El mismo año recibió una de las distinciones literarias más importantes –entre
las incontables que se otorgan en Alemania: el Premio Georg-Büchner.
Los muertos van
ocupando poco a poco el lugar que les fuera alevemente usurpado en su vida
mortal. Al redescubrimiento de Kafka siguieron las ediciones de los libros de
Hermann Broch, la nombradía póstuma, universal de Robert Musil, la valoración
de la obra crítica y satírica de Heinrich Mann, el cual –por el insobornable
compromiso moral de su vida y de su obra– es preferido sobre el escepticismo
exhausto, más y más museal de su ilustre hermano.
En los últimos tres o
cuatro años se ha hecho presente un grupo de escritores que –de poseer los
alemanes la fantasía de Enrique Lafourcade y el buen humor para esos
ringorrangos– podría motejarse de Generación del 50. Todos ellos comenzaron a
escribir en esta década y han nacido hacia 1927. Su obra –ya bastante
voluminosa– es crítica, desesperanzada, va contra las gastadas ilusiones que
afincan el llamado milagro económico de Europa y la lacerante historia actual
de Alemania; es consecuente, crudamente satírica, esperpéntica a veces; y
aunque (o porque) no le falta paciencia para la gramática, ha creado un idioma
nuevo en la literatura alemana.
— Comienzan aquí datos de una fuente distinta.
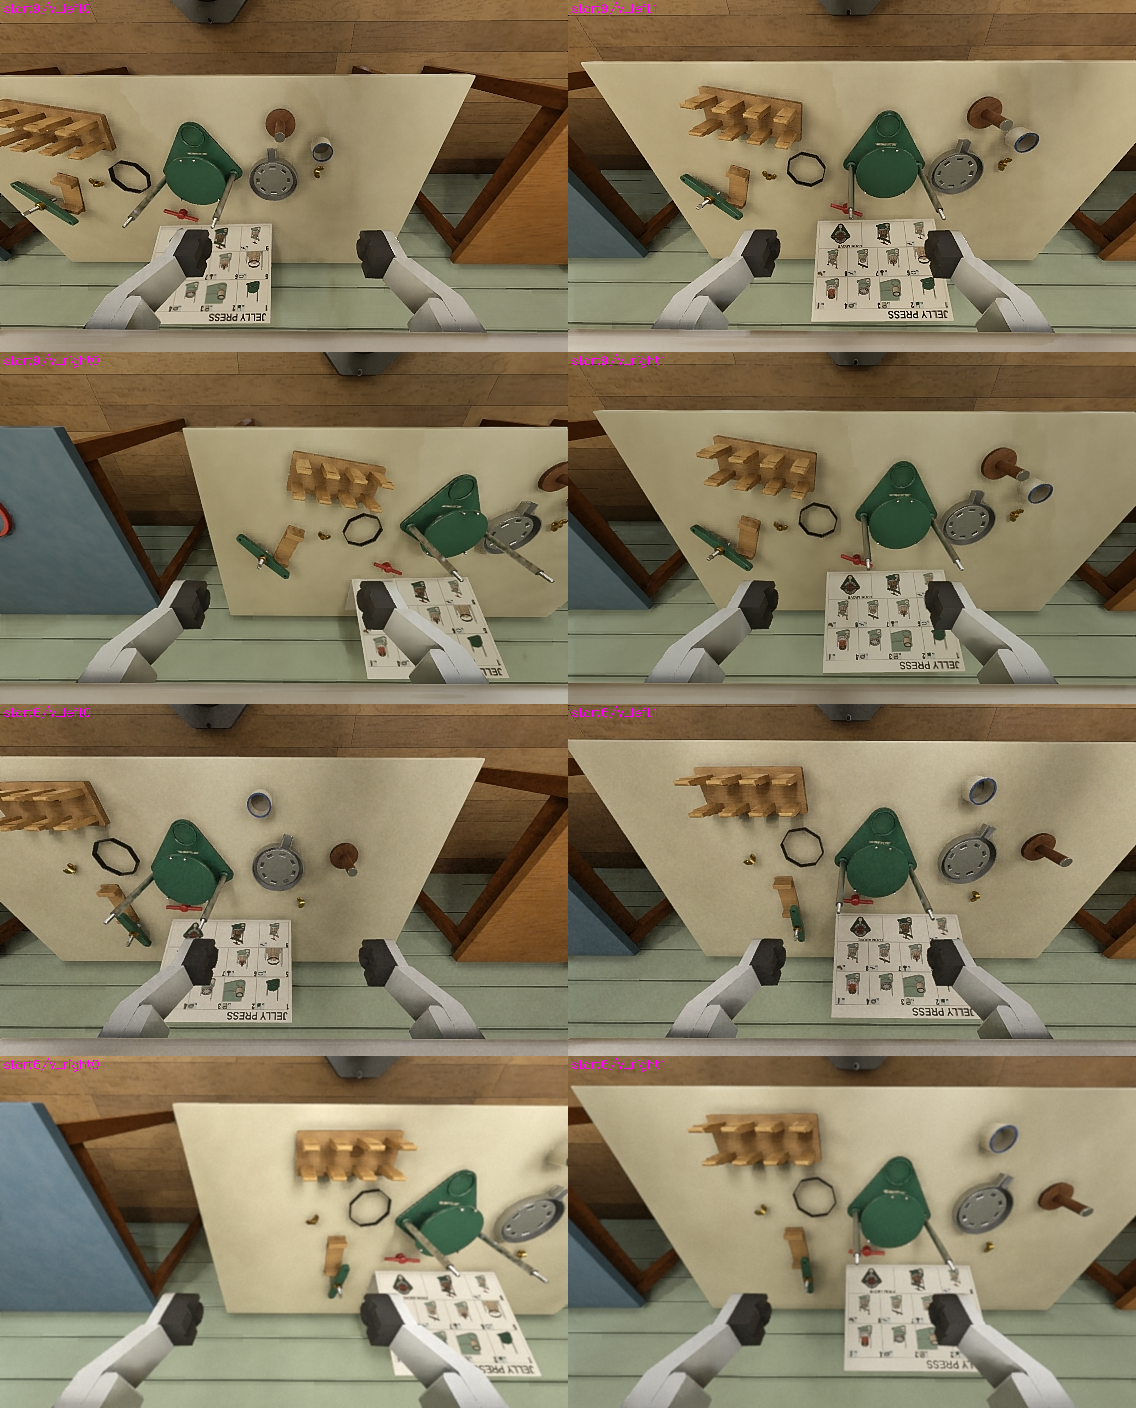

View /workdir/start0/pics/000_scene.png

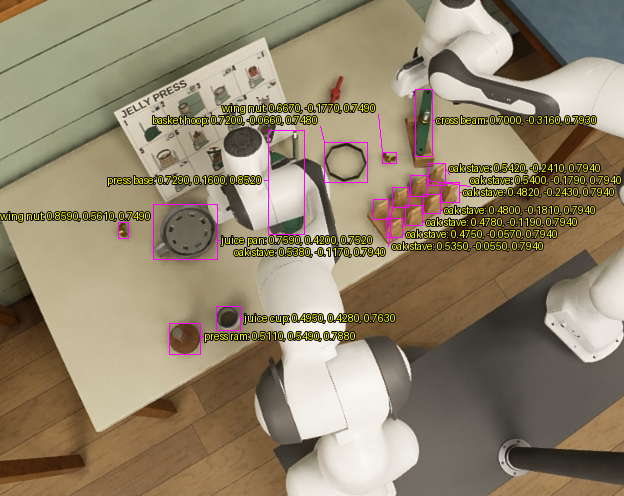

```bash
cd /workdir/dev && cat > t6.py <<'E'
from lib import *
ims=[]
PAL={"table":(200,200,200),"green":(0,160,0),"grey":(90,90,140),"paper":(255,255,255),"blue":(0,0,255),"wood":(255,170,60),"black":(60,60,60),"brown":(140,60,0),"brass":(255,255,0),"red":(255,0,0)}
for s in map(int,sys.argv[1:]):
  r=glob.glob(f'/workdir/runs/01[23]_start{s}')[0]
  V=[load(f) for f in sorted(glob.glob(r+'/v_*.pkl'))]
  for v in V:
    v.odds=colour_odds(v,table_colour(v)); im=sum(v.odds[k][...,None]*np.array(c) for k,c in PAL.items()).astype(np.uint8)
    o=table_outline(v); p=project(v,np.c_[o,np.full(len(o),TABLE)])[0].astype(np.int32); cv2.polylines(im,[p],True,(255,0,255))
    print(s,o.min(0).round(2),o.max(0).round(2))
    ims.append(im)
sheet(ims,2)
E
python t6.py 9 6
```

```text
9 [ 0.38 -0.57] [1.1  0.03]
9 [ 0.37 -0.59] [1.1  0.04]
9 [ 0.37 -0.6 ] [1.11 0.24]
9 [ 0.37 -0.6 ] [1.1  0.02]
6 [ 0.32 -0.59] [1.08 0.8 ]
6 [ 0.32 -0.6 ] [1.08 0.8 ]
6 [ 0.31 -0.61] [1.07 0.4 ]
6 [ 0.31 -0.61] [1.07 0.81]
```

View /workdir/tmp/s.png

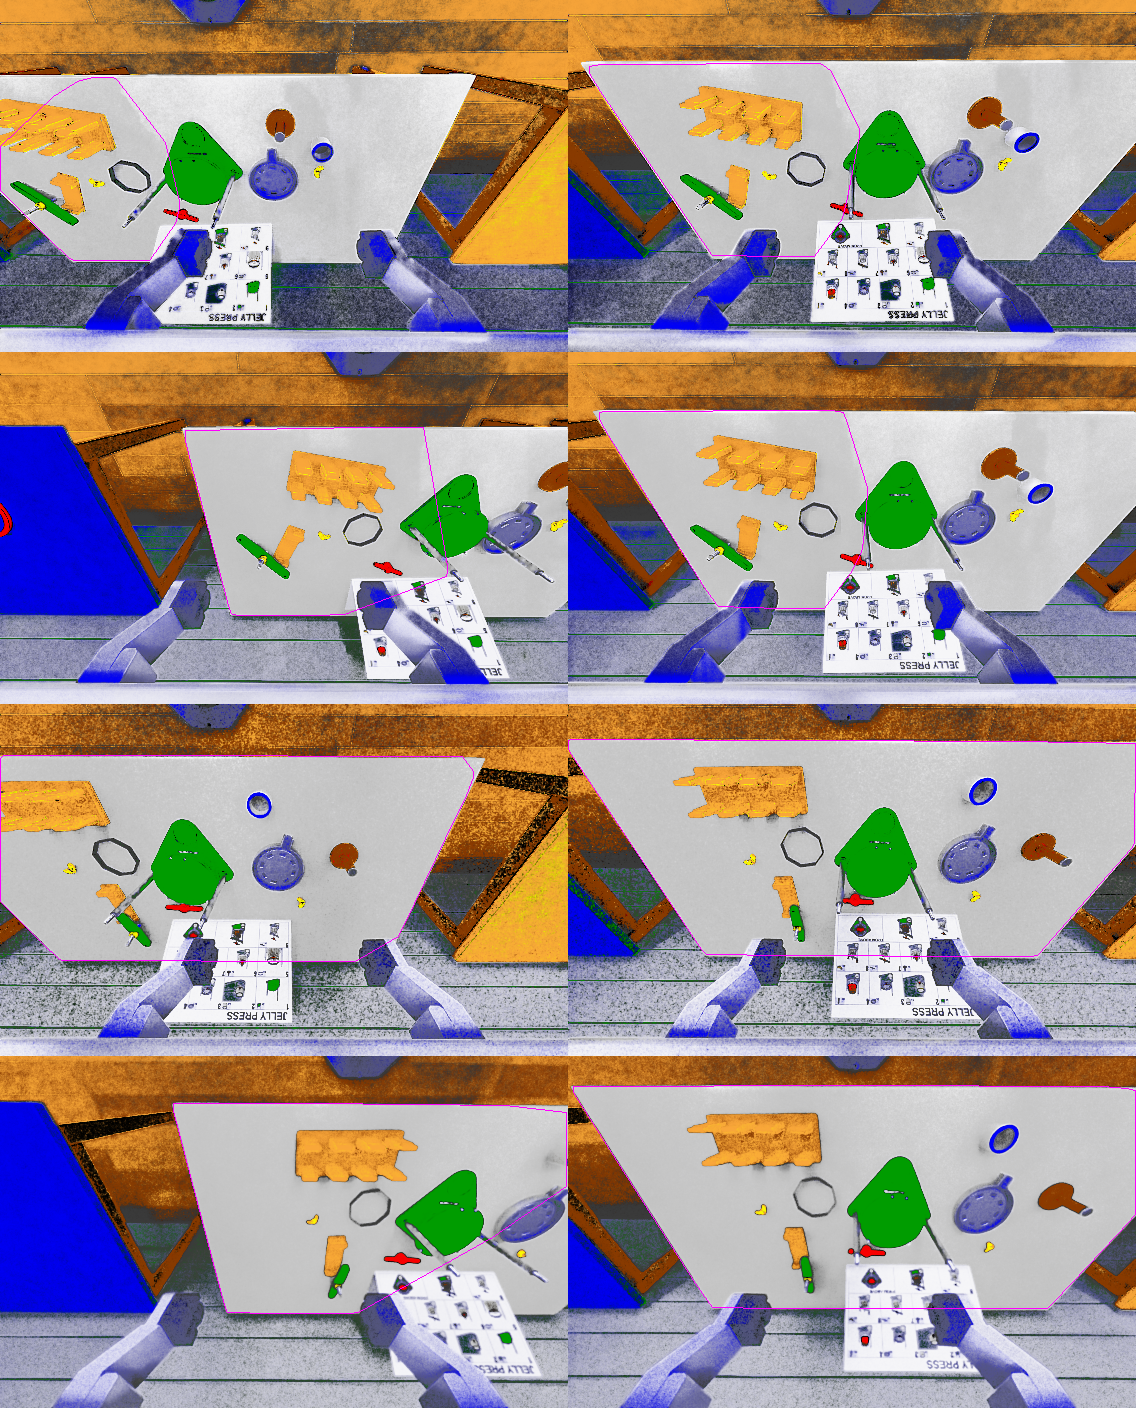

En poesía está el discutido Hans Magnus
Enzensberger (gran catador de Neruda, como pueden dar fe sus amigos chilenos de
Friburgo), en teatro principalmente Wolfgang Hildesheimer, Siegfreid Lenz y
Johannes Noever. Los novelistas –cuya fama ha pasado ruidosamente las
fronteras– se llaman Günther Grass, Martín Walser y Uwe Johnson.
En otro trabajo se
rendirá cuenta extensa de esta novísima generación, cuyos antecedentes he
querido mostrar a vuelapluma.
1962, Revista Alerce
Antonio Avaria nació en 1932, y murió en 2006. Destacó como cuentista con libros como "Primera muerte" (1971) y como articulista de diversas revistas chilenas.